On March 6, 1970, Diana Oughtons life came to a sudden and violent end as a bomb assembled by members of the Weather Underground Organization (WUO) blew up in a Greenwich townhouse. Newspaper accounts after the explosion characterized Dianas involvement in the WUO as inauthentic and misled, stemming from the greater-than-life personality of her lover, Bill Ayers. Defining Ayers as charming, manipulative, and a bit cruel, contemporary accounts concluded that he probably exercised the single most powerful influence over Diana until her death. This treatment reflects the dominant historical narrative of women involved in the WUO and other militant leftist organizations of the late 1960s and 1970s. While there is no doubt that the ideology, goals, and methods advocated by this group were inherently problematic, it is a mistake to dismiss the participation of women such as Oughton as being motivated by simple, misguided infatuation. Dedicated revolutionaries in their own right, the women of the Weather Underground deserve serious consideration.

Arguing that violence can be justified in the pursuit of feminist aims, and that justified violence can be used by women just as easily as by men, the women of the WUO articulated and embodied militant feminist principles. This book excavates their long-buried history and reclaims the voices of the Weatherwomen, a name they gave themselves.
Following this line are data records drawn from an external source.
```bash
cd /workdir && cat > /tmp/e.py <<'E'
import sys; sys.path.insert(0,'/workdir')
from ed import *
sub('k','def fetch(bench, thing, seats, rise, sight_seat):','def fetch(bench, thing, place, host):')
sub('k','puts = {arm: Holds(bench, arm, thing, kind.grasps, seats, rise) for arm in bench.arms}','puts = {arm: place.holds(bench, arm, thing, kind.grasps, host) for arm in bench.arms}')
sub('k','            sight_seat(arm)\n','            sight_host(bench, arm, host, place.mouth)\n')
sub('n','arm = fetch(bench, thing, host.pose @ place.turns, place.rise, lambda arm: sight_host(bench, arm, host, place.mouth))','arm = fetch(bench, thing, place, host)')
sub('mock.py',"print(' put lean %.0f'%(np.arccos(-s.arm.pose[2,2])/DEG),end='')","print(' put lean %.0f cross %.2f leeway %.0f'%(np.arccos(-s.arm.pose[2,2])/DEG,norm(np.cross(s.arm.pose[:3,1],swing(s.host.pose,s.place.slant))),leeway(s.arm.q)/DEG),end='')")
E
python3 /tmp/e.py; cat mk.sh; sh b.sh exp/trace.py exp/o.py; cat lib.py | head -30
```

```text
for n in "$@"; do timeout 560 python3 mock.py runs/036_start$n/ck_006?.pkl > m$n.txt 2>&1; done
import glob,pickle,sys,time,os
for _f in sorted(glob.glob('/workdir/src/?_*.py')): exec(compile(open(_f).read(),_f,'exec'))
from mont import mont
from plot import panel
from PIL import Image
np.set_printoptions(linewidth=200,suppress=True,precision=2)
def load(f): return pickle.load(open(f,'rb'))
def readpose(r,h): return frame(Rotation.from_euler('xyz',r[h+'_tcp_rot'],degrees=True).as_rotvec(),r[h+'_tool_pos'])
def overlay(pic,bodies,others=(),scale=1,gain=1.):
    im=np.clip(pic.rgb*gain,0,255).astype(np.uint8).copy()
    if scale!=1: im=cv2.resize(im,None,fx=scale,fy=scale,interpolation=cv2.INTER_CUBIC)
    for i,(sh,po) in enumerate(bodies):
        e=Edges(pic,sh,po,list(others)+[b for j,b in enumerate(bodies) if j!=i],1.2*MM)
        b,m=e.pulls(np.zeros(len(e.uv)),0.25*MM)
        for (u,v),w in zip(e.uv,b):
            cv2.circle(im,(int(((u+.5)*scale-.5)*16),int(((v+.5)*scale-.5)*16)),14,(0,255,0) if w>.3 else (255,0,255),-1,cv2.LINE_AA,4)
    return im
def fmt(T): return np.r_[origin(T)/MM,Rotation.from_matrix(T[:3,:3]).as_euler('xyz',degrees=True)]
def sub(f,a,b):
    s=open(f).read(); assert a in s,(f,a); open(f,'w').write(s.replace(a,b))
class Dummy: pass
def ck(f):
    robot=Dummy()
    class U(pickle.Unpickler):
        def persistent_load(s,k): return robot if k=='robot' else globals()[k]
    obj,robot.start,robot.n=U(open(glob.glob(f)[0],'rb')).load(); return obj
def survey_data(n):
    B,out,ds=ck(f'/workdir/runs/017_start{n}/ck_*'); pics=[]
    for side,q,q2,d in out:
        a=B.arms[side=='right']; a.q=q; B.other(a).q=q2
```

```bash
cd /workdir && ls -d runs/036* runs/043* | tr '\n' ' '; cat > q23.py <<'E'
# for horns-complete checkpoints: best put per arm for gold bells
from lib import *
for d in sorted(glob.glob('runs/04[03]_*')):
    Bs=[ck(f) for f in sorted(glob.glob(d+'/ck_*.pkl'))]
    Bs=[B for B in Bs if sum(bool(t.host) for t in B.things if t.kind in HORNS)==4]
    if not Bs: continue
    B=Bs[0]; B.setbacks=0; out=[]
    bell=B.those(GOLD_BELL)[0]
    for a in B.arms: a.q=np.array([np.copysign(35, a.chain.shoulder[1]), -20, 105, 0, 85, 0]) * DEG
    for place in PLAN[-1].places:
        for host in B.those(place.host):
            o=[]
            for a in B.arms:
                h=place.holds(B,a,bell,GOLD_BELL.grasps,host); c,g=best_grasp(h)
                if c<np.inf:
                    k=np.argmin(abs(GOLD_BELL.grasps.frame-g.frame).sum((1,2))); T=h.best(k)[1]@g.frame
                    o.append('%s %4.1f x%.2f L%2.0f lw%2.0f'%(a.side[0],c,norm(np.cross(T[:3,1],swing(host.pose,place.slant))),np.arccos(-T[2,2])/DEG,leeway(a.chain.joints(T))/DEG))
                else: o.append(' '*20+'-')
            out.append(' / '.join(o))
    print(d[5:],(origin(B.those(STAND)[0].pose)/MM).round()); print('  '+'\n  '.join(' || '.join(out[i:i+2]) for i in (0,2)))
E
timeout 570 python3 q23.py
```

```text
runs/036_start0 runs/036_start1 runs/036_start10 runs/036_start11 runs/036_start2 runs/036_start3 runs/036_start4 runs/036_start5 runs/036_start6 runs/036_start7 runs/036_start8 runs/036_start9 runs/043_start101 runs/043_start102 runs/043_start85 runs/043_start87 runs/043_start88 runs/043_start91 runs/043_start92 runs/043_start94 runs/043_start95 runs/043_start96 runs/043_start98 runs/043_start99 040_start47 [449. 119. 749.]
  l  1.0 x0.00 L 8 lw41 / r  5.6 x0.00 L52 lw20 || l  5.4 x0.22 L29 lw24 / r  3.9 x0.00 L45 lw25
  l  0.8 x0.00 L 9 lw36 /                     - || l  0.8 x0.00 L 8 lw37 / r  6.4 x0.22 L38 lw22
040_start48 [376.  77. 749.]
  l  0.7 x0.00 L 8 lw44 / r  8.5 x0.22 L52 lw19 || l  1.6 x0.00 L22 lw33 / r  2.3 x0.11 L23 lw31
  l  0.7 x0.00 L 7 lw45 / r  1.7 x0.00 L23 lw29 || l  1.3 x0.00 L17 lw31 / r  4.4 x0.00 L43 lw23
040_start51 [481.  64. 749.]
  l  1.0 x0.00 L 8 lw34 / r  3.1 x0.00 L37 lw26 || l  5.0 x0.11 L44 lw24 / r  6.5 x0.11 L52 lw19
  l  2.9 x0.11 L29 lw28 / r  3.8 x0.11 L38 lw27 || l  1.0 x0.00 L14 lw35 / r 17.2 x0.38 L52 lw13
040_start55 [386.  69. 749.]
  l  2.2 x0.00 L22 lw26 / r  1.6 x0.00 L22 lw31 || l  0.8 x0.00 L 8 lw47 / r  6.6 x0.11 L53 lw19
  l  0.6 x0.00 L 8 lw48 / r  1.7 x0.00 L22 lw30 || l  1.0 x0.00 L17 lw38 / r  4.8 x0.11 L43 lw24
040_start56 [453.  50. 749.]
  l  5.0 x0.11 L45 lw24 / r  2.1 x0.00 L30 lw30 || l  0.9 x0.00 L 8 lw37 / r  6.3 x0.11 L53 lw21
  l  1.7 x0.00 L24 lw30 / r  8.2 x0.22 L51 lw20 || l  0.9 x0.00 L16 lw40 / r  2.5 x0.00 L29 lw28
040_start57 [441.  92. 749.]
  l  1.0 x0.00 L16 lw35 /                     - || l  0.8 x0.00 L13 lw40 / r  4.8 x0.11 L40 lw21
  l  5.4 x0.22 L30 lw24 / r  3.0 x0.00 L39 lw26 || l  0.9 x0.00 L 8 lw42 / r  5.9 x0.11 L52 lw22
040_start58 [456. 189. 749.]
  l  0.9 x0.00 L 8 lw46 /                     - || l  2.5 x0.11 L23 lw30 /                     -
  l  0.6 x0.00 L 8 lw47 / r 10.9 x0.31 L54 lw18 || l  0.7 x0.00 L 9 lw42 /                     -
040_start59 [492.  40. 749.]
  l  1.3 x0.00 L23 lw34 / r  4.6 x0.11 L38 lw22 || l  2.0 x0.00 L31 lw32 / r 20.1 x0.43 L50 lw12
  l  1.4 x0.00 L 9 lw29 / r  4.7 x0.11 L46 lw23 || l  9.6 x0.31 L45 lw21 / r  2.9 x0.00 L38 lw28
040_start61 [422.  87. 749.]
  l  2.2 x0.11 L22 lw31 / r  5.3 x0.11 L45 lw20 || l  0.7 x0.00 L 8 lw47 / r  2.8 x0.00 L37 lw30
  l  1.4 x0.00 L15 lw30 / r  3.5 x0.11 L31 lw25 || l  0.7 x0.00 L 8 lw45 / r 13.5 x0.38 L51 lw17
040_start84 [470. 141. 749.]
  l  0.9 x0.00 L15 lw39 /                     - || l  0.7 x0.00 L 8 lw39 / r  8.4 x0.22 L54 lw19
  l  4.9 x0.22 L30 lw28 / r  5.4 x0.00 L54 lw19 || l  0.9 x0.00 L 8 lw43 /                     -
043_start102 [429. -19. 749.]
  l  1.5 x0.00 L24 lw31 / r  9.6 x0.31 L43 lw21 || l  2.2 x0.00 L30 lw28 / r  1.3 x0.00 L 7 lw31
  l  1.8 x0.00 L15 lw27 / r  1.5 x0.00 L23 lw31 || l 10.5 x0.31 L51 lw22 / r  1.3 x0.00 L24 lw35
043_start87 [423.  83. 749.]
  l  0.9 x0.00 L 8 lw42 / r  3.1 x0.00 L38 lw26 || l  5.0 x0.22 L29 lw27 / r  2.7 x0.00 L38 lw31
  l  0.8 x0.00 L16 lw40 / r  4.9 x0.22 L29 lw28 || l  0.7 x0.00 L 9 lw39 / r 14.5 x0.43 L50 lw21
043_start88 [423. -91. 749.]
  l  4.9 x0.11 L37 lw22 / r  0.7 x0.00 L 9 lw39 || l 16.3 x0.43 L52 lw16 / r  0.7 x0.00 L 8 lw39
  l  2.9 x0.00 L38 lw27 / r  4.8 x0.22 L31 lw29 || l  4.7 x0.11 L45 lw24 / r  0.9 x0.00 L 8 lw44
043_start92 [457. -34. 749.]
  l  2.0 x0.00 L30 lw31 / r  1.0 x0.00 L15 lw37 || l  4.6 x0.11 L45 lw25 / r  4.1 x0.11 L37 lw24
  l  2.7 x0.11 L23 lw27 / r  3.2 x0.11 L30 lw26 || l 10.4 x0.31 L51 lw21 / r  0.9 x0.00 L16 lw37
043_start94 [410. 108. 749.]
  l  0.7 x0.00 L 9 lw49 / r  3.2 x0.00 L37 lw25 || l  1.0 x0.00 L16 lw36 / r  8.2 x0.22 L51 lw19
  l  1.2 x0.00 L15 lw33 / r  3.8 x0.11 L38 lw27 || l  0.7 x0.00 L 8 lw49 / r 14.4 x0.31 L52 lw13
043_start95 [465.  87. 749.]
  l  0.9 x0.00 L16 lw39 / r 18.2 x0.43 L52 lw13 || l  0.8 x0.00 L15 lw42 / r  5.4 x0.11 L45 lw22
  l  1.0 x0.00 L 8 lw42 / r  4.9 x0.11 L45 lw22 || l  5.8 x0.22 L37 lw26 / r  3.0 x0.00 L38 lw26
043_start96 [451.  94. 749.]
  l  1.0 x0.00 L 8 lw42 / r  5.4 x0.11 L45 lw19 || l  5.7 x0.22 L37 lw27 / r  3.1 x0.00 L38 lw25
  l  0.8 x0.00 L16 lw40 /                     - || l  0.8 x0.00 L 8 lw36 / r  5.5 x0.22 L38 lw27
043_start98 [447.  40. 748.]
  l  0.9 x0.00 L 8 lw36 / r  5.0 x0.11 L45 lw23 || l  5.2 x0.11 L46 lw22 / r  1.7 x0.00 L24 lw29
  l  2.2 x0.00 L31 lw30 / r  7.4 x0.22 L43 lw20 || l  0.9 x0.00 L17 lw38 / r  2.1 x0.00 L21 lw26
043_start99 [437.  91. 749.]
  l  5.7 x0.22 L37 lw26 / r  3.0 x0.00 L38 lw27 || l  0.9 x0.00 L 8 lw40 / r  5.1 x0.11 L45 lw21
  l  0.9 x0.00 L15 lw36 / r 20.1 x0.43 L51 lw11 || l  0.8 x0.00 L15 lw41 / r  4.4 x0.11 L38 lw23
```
To argue that the Weatherwomen are militant feminists, it is necessary to establish both their militancy and their feminism. Their militancy is easier to establish since the WUO engaged in the bombings of symbolic targets, such as buildings or statues. Lets say that an organization can be militant through direct acts of personal violence, such as by intentionally harming people, who may be combatants or civilians, symbolic acts of violence, such as destroying property (as the WUO did), threats to commit acts of violence, or through associating with symbols of violence, such as by openly carrying guns or using a bomb as a organizational symbol. Thus, an organization can be militant without being actively violent, such as an organization arming itself with weapons in open displays of self-defense (such as the Black Panther Party), but without ever using those weapons or even having any intention to use those weapons. Further, an organization can be militant while being committed to never using violence against persons, such as an organization that sends in bomb threats without actually planting any bombs or even an organization that works very diligently to ensure that their bombs never harm people (as the WUO did). These latter organizations are aggressive and disruptive in ways that conjure up thoughts of violence without actually being physically violent against persons. Hence, there can be militant organizations that attempt to limit their militancy so that they do not harm any persons. The WUO attempted to be militant in this sense: they did not wish to actively harm anybody, but they did use violence symbolically and against buildings and statues.

Feminism, in itself, is an open-ended term that includes anyone who accepts, in some form, three propositions: (a) men and women are equal (in any morally significant sense of equal), (b) we live in a society that does not treat men and women as equal, and (c) something should be done to improve our society to obtain gender equality. Someone could not be a feminist and deny the first claim since any claim of gender superiority, such as the belief that men are superior to women, is the essential meaning of being sexist. A feminist argues for the second claim merely by pointing to sexist practices that exist within society. Furthermore, if someone believes the first two, they are likely to accept the third as a practical consequence: if men and women are equal and society fails to recognize this equality, then something should be done to rectify the situation.